I was a 23-year-old veterinary practice manager
Veterinary Economics and Firstline will be publishing dozens of personal stories, in-the-trenches advice and bright practice management ideas in the coming months—all from the final nominees in the 2015 Veterinary Economics Practice Manager of the Year contest, sponsored by VPI-Nationwide. The final winner will be announced at a special reception CVC Kansas City Aug. 30.
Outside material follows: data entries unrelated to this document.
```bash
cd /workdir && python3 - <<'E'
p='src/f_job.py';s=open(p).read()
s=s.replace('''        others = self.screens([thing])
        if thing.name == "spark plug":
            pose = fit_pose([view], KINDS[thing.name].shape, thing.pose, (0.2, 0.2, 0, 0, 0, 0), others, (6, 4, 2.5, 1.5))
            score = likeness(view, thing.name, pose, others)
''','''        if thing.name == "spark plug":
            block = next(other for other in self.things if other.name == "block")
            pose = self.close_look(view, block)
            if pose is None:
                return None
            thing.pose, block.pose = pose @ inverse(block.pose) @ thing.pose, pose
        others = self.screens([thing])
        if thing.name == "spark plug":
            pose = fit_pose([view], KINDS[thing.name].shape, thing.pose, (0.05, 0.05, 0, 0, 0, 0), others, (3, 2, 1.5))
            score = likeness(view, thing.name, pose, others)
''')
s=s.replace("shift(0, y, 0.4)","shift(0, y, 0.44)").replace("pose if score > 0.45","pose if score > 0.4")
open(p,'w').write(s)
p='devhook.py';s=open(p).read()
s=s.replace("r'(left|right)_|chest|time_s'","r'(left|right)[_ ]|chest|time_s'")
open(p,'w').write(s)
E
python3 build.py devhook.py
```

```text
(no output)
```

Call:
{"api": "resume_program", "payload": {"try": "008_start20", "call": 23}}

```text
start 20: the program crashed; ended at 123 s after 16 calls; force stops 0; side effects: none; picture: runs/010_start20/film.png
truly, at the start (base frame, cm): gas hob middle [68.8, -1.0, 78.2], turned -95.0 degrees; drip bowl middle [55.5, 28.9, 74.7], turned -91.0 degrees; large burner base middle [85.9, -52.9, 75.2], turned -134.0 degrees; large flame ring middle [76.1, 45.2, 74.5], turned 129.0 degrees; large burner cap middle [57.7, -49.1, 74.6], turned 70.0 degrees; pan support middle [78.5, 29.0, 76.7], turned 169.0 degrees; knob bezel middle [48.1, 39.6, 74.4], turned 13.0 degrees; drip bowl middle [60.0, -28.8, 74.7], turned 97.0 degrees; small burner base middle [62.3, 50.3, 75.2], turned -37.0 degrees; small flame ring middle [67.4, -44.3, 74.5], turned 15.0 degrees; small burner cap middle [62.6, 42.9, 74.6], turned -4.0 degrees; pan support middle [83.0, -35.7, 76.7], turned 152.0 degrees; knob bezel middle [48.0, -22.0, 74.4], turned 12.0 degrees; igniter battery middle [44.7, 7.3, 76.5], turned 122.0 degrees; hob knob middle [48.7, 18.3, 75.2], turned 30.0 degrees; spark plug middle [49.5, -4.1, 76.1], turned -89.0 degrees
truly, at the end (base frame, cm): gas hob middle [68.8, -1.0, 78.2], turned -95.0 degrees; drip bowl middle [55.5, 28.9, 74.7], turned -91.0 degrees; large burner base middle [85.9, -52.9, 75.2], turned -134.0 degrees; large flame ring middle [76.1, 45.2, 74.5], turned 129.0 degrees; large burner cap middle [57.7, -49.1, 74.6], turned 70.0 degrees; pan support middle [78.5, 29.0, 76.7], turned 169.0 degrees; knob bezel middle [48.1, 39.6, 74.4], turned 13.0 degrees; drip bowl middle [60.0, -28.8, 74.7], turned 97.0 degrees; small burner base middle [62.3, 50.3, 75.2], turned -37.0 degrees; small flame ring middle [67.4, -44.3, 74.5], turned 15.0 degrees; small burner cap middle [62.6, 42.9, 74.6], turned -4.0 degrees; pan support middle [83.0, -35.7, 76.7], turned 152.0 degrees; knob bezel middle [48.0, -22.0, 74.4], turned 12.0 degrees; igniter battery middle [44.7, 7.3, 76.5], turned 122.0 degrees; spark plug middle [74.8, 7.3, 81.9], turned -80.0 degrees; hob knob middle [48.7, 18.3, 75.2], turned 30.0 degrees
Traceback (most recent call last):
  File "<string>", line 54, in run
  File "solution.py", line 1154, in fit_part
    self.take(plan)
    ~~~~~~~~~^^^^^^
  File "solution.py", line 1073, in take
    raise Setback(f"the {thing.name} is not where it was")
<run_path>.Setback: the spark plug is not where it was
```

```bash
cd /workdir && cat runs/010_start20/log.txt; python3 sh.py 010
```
While there are many challenges a veterinary practice manager encounters, being young only exaggerates them. I came into a small animal practice where the previous manager had left after allegedly embezzling. With so many issues crying for attention, I decided the best place to start was with the staff.
Talking to the people
At the time I was a 23-year-old managing some staff members older than myself and with far more years’ experience in the veterinary industry. I learned quickly that managing and leading staff is tough. You can read a book and learn how to monitor a business and what steps to take to facilitate growth, but you can’t read a book to become a leader who encourages team members to grow themselves in their careers and help the practice to grow.
I started by talking to and observing team members to find out who was there for the right reasons and who had to go. I wanted to know what motivated them, what encouraged them in their jobs and how they best handled constructive criticism.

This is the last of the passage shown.